Scientifically too, the moon holds many unanswered mysteries. With no atmosphere and not much geological churning going on, the moon's surface rocks are said to be 4.6 billion years old or around the age of the solar system. For researchers, it is akin to looking at the pristine state of the early universe through the lunar lens. ISRO anticipates that in the next decade or so, there would be international co-operation to speed up the exploration and exploitation of the moon's resources and would like to be part of the pack.

Perhaps the major reason that ISRO is attempting such a launch is that it is eminently do-able. Says S. Rangarajan, Satcom programme chief who will be the mission coordinator: "We already have the heritage in terms of the spacecraft needed. Now all we need to do is optimize its performance." In rocketry, for instance, there are no major modifications to be made to the PSLV. At best, its fourth-stage rocket has to be tanked up with 10 per cent more fuel, points out V. Adimurthy, group director, Aerospace Flight Dynamics at ISRO's Vikram Sarabhai Space Centre (VSCC) in Thiruvananthapuram.

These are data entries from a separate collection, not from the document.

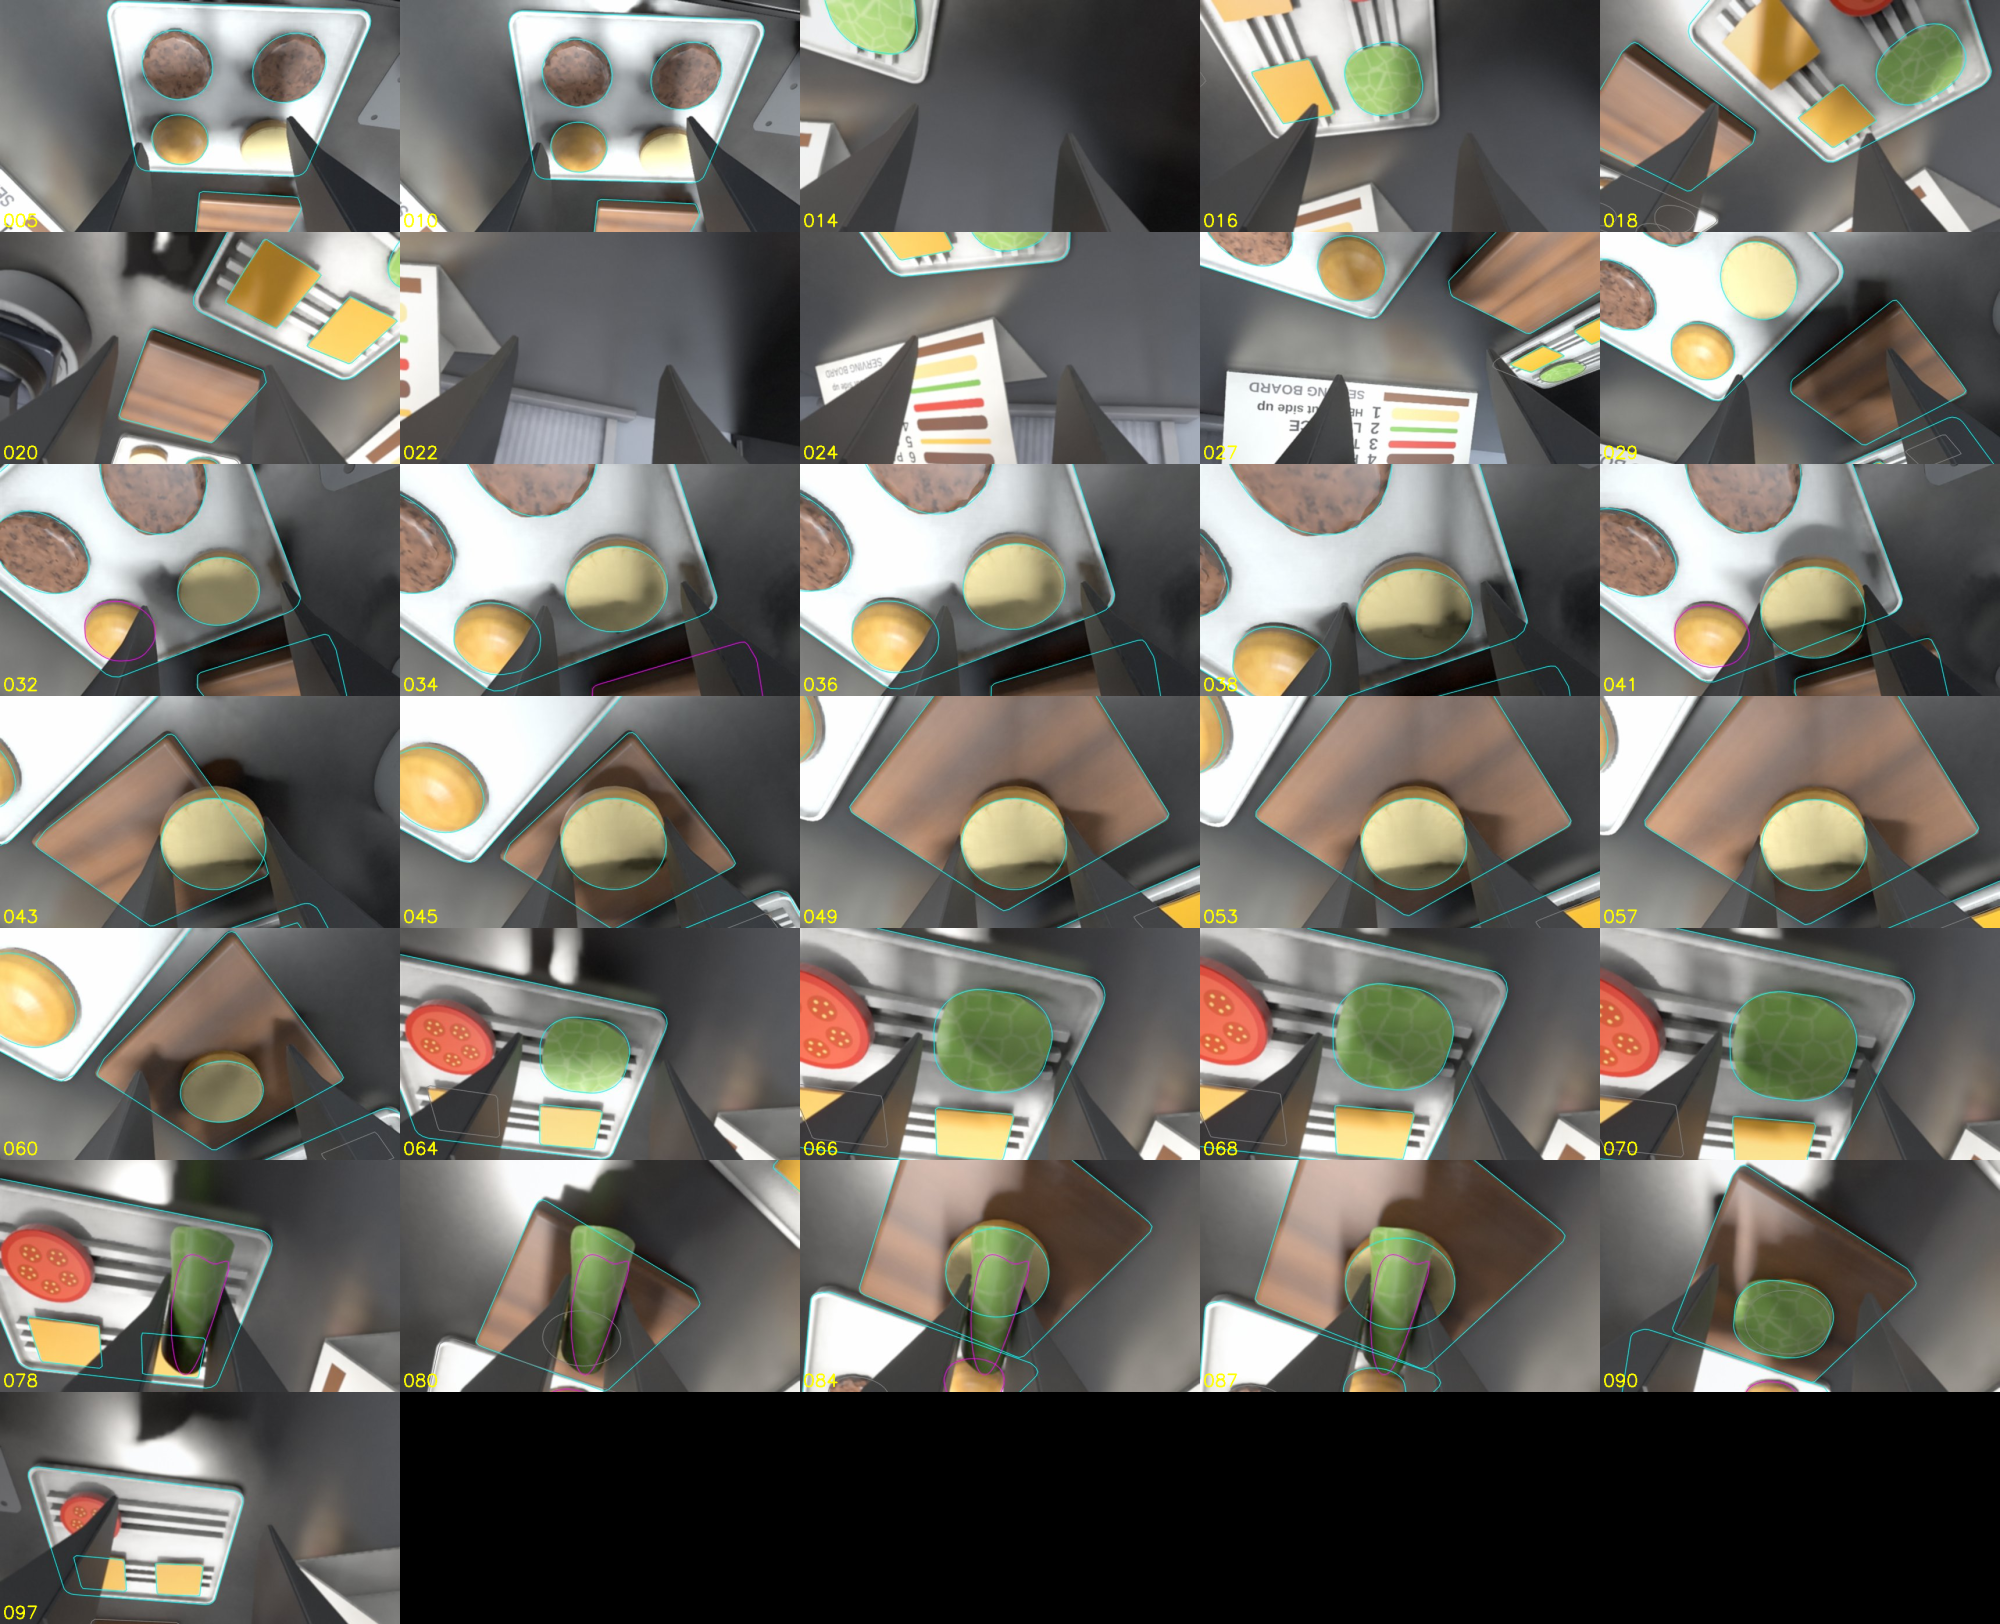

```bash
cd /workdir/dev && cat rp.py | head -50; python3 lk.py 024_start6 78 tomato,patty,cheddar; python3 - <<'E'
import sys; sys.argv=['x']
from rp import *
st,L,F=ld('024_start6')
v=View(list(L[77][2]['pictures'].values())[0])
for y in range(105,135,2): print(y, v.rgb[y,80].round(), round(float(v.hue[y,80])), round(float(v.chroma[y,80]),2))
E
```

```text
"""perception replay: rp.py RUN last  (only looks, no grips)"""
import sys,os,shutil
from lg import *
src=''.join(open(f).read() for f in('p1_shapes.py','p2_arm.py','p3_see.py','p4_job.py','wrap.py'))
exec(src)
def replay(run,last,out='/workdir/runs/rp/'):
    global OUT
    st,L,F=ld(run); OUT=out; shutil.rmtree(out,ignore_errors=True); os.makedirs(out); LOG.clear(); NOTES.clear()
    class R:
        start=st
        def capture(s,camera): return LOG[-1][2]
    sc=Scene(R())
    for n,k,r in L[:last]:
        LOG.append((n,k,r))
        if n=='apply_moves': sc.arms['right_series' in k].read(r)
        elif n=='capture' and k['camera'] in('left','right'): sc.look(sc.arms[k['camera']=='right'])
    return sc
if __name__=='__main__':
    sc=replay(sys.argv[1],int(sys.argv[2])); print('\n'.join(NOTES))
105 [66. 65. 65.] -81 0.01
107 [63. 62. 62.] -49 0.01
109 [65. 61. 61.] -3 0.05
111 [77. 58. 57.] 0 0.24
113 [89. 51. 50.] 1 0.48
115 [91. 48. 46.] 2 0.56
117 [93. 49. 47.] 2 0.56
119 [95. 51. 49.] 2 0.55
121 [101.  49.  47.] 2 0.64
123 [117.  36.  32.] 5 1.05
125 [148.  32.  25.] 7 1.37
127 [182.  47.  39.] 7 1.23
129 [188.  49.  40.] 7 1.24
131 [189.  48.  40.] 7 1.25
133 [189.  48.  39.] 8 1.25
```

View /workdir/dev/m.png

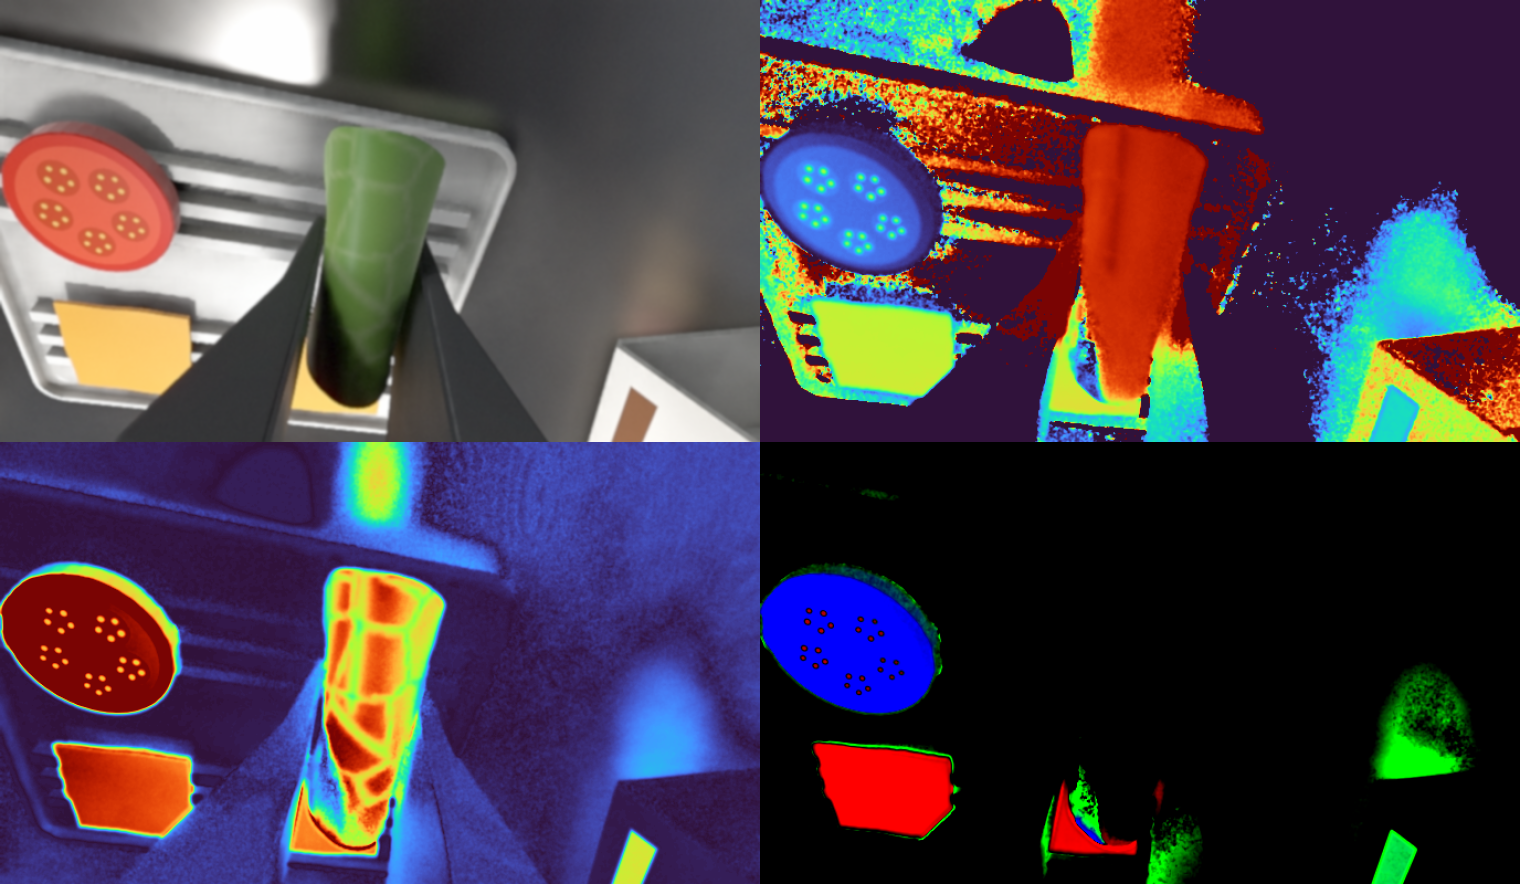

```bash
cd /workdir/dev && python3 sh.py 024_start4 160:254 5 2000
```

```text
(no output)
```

Adimurthy, a part of the feasibility team, is in charge of souping up the PSLV to meet the lunar module's long-distance journey that is expected to take five days. In a normal flight, the PSLV ejects its payload of 1 tonne within 11 minutes of lift off. But in the modified version that Adimurthy is designing, the payload, which will be a lunar orbiter, will weigh only around 350 kg. That saving in weight will allow the last-stage motor carrying the orbiter to travel at times at superfast speeds of 28,800 km per hour needed to break free of the earth's clutches and put it on course for a lunar tryst. The real challenge will come in precisely navigating the spacecraft throughout its 120-hour journey to the moon and tracking it thereafter.

The orbiter itself will be designed and built at the ISRO Satellite Centre in Bangalore. Says P.S. Goel, the centre's director who is likely to head the team: "There is nothing fundamental that we have not already done." They do need to build sophisticated instruments such as spectrometers, reflectometers and stereoscopic cameras that will collect and process an array of data from the moon's surface as the orbiter regularly goes around it and transmits the information back to earth. Lunar expert N. Bhandari, a senior professor at ISRO's Physical Research Laboratory in Ahmedabad, is chalking out a range of experiments that Indians can do including studying such curious phenomenon as unexplained levitation of dust in the airless lunar environment and also exploring the possibility of water in the moon.